Иногда стратег подавал знак флейтисту, и тот внезапно играл тревогу. Воины хватали оружие, облачались в панцири и выстраивались то в боевую линию, то, прикрыв головы щитами, шли на воображаемого врага бронзовой черепахой. Такие тревоги учили вчерашних мирных людей тактике и ведению боя, а в бесконечной дорожной скуке даже развлекали. На ночевках выставлялись посты. Чтобы дозорные не дремали, Гекатей сам вышагивал по лагерю чуть ли не до восхода, проверяя их придирчиво. День ото дня люди обвыкались с профессией воинов, подтягиваясь, щеголяя друг перед другом выправкой.

Всадников увидели внезапно. Они выскакали на курган и застыли на нем густо, издали похожие на стаю дроф. Кто они – распознать было невозможно. Времени не было гадать – свои, чужие. Гекатей дал команду построиться в боевую линию. Воины разобрали оружие, выстроились в три шеренги, имея за спиной только повозки.

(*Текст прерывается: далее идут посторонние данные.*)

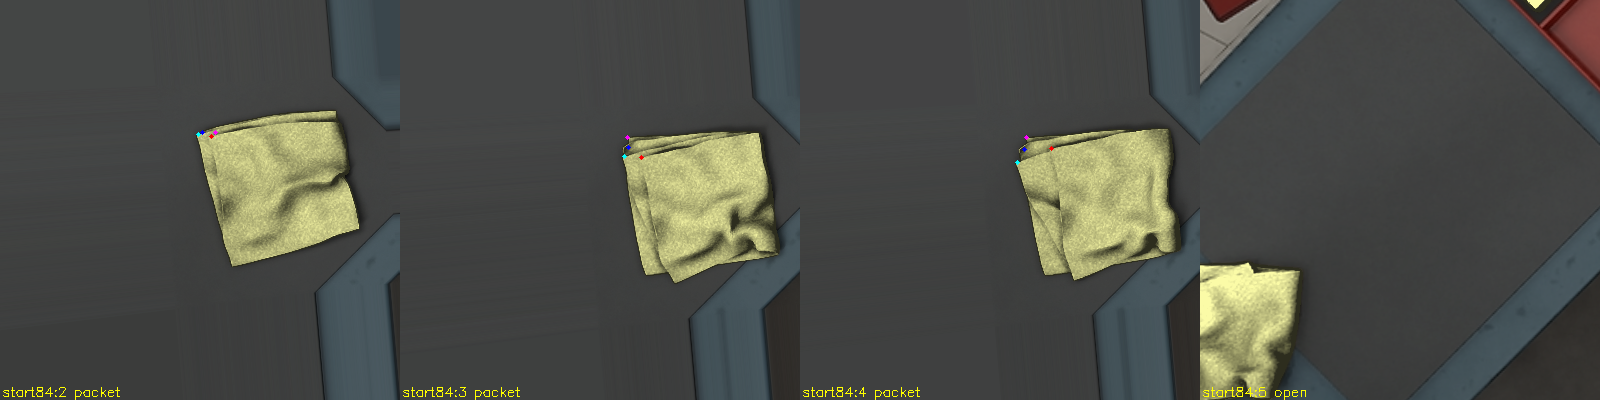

Лог стоял в первой линии между Астидамантом и Сосандром. Напряженно глядели они на курган, с которого камнепадом покатилась к ним конница. Вздох тяжкий прошелестел над рядами гоплитов. Предстояла битва, а что это такое, они еще не знали. А конница приближалась, стала рассыпаться, будто раскрывались челюсти огромных клещей.

– Ну, мечей многостонная грянет работа! – нервно шепнул Астидамант.

– Идут петлей! Эллины, строй черепаху! – загремел голос Гекатея. Крик был таким громким, нечеловеческим, что воины подумали – Зевс вселился в стратега, это его голос, значит он с ними и дарует победу. Все как один повернули высокогребенчатые шлемы к Гекатею, стоящему на левом фланге, и радостный крик вырвался из сотен глоток. Затем последняя шеренга отступила назад, прогнулась и сомкнула свои крылья с первой. Средняя окружила повозки. Конница налетала, сжимая клещи.

– Накройсь! – скомандовал Гекатей.

Гоплиты занесли щиты над головой, выставили копья. Один Лаг остался стоять открытым.

– Накройся! – прикрикнул Сосандр.

– Это скифы, стратег! – заорал Лог.

На них летела тысяча Ксара. Отборные, самые быстрые и верные ему, с которыми по разрешению Агая он трепал персидские отряды, не давая покоя фуражирам, заготовщикам воды или осыпал стрелами основное войско. Они крутились перед Дарием, как клубок мошки, жалили, сбивали дыхание, слепили. Тысяча Ксара как бы размежевывала войско скифов и персов. Скил занимался тем же на правом крыле, пока Агай откатывался вглубь родных просторов.

Ксар тоже разглядел, что горстка пехотинцев не отбившийся от своих отряд персов, а вторая, обещанная Гекатеем когорта. Конница остановилась, гоплиты опустили щиты. Ксар подскакал к эллинам. Гекатей выступил ему навстречу.

– Приветствую тебя, Ксар! – Стратег протянул вперед руку ладонью вниз. – Далеко ли войско?

– И я тебя приветствую, стратег, – ответил Ксар, дотрагиваясь до плеча. – Если спрашиваешь о войске персов, то держишь верный путь. Там они за холмом, сюда идут.

– Хорошо, что встретили тебя, а то бы наскочили на них.

– Добрый воин стремится к встрече с врагом! – Ксар рассмеялся своей шутке. – Давай сворачивай. Ты в дне пути от Борисфена и Агая. Я тут помаячу перед Дарием, вас поберегу. У него конницы много. Налетит – не разойдетесь весело, как со мной.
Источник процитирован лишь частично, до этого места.